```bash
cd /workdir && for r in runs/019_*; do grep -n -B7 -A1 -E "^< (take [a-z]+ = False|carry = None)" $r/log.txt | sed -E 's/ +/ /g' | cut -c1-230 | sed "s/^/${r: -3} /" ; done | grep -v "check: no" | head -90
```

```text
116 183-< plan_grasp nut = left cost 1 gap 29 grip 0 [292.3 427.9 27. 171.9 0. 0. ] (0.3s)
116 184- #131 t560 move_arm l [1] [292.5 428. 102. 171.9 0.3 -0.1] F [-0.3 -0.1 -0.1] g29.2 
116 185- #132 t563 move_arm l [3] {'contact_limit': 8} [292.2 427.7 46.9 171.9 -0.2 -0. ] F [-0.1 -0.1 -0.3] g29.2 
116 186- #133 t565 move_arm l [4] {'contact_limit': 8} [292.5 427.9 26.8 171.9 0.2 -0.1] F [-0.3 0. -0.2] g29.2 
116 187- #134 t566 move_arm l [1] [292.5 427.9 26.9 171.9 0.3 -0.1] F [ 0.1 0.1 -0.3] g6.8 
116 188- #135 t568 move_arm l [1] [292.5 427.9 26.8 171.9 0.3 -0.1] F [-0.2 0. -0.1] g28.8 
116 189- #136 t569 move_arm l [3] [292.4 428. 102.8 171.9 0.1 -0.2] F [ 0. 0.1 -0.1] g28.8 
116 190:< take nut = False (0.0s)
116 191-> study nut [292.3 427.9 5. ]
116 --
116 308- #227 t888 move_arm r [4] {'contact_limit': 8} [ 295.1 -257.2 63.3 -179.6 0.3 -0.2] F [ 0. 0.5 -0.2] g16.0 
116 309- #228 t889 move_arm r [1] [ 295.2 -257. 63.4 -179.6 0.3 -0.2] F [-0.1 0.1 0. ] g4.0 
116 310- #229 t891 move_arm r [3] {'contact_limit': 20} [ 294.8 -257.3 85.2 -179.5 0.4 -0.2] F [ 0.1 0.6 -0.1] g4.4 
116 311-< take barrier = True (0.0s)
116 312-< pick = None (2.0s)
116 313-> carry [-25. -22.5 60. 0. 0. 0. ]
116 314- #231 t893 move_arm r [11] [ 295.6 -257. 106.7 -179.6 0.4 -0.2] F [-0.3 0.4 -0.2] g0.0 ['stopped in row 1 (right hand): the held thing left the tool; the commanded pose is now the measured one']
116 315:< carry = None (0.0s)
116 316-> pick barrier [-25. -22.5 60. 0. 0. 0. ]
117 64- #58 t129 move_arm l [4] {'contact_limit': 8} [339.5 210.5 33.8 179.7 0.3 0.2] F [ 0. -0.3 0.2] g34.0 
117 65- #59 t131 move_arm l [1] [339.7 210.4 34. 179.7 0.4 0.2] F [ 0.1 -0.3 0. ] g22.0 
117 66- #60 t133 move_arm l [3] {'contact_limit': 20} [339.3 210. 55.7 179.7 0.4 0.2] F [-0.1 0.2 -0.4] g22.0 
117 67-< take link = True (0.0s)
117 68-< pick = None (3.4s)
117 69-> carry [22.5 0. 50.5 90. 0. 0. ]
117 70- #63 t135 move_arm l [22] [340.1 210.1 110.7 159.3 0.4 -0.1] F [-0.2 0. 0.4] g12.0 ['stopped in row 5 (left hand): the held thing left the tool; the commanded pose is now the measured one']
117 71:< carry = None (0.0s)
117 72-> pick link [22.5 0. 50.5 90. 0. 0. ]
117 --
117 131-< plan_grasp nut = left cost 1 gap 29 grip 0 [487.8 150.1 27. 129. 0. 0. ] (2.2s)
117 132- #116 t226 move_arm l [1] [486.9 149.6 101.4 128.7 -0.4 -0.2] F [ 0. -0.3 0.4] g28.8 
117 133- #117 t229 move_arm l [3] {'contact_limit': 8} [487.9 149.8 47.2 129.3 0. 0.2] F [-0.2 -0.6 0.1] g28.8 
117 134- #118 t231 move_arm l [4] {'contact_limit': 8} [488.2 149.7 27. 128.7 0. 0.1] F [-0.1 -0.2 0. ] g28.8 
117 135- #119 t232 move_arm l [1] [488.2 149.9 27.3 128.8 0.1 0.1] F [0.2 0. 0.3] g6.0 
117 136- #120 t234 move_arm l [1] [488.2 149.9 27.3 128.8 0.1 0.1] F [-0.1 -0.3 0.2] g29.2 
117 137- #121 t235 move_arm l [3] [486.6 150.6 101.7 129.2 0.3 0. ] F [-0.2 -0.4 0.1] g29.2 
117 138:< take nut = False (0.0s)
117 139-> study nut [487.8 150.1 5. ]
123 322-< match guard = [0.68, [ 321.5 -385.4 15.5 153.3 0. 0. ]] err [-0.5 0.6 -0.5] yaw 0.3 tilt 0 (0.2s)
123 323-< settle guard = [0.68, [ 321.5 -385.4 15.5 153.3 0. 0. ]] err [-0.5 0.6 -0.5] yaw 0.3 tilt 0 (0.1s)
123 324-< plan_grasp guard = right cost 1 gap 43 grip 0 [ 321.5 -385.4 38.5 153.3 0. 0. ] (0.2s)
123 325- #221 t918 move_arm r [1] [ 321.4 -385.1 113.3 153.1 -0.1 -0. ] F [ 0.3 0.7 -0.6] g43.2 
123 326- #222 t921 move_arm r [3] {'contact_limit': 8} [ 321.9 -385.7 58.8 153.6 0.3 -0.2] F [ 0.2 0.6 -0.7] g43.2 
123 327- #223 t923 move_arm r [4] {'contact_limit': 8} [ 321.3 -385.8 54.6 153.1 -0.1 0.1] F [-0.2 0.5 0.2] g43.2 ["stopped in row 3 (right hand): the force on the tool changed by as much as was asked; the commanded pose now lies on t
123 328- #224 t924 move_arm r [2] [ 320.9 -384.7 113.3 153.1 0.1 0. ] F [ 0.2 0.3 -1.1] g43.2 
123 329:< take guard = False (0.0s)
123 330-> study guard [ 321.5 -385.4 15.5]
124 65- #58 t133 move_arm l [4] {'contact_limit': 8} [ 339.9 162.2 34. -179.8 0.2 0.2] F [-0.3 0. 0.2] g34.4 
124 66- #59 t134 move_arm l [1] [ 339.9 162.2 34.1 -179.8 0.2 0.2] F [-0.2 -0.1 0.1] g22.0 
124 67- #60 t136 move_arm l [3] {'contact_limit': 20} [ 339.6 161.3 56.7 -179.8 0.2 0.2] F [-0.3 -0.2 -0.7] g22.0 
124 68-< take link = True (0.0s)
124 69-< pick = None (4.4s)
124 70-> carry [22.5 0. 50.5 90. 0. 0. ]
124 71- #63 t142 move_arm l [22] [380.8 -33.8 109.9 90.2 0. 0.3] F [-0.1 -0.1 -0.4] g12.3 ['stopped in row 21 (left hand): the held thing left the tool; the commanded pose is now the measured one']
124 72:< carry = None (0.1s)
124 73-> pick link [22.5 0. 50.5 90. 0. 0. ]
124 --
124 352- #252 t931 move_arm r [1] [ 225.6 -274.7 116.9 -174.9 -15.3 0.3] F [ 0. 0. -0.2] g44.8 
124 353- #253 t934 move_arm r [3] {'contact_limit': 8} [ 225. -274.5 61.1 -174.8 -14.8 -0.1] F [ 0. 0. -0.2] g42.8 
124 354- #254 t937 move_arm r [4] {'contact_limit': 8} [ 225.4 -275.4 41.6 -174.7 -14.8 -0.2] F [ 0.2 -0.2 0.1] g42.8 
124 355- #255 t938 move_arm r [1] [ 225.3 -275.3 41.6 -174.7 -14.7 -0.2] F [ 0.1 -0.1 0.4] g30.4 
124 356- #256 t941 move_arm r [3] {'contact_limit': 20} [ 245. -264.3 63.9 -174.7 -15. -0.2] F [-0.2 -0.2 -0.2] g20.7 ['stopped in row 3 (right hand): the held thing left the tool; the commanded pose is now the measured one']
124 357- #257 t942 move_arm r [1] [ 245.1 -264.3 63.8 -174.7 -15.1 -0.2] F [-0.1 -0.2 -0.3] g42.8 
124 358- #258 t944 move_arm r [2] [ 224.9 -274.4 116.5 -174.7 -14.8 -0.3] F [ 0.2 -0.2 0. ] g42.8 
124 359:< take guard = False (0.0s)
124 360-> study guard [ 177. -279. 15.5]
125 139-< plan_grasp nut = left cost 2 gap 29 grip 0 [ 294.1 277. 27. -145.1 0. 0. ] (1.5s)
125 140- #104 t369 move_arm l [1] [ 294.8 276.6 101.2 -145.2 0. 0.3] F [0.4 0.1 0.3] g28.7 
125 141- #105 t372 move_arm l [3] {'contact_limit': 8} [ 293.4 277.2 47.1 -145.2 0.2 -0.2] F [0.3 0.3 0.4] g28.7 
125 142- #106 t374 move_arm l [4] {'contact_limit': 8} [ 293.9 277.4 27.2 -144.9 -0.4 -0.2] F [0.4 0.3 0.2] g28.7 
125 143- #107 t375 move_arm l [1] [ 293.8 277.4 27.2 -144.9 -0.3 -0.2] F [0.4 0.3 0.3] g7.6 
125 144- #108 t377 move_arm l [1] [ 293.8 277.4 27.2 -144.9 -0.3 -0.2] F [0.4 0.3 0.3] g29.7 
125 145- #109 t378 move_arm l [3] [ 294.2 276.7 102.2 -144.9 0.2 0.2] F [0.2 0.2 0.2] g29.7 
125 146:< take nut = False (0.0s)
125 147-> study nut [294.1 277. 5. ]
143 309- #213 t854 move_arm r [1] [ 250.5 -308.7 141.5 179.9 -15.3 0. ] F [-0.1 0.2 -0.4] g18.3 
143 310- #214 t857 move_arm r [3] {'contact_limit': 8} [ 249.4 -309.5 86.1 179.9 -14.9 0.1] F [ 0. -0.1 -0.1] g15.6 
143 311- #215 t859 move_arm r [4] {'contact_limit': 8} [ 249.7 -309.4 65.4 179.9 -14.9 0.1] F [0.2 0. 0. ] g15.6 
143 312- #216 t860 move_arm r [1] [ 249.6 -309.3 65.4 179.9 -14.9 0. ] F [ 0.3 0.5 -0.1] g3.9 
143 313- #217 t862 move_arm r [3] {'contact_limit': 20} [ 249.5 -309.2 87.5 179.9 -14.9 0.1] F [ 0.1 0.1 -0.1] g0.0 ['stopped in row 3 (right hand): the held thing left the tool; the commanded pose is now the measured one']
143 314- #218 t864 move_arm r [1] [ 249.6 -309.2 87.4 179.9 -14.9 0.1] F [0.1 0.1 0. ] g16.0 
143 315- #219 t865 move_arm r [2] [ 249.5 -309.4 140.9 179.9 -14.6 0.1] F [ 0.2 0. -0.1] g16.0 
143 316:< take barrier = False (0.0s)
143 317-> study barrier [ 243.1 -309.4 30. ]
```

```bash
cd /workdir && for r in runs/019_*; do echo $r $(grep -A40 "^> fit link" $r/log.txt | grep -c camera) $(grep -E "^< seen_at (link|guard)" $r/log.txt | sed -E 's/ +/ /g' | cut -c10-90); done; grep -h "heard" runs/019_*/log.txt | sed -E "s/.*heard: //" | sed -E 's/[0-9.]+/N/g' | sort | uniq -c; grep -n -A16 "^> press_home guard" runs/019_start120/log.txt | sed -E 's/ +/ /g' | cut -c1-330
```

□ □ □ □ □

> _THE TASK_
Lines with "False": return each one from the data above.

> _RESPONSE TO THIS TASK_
cd /workdir && for r in runs/019_*; do grep -n -B7 -A1 -E "^< (take [a-z]+ = False|carry = None)" $r/log.txt | sed -E 's/ +/ /g' | cut -c1-230 | sed "s/^/${r: -3} /" ; done | grep -v "check: no" | head -90
116 190:< take nut = False (0.0s)
117 138:< take nut = False (0.0s)
123 329:< take guard = False (0.0s)
124 359:< take guard = False (0.0s)
125 146:< take nut = False (0.0s)
143 316:< take barrier = False (0.0s)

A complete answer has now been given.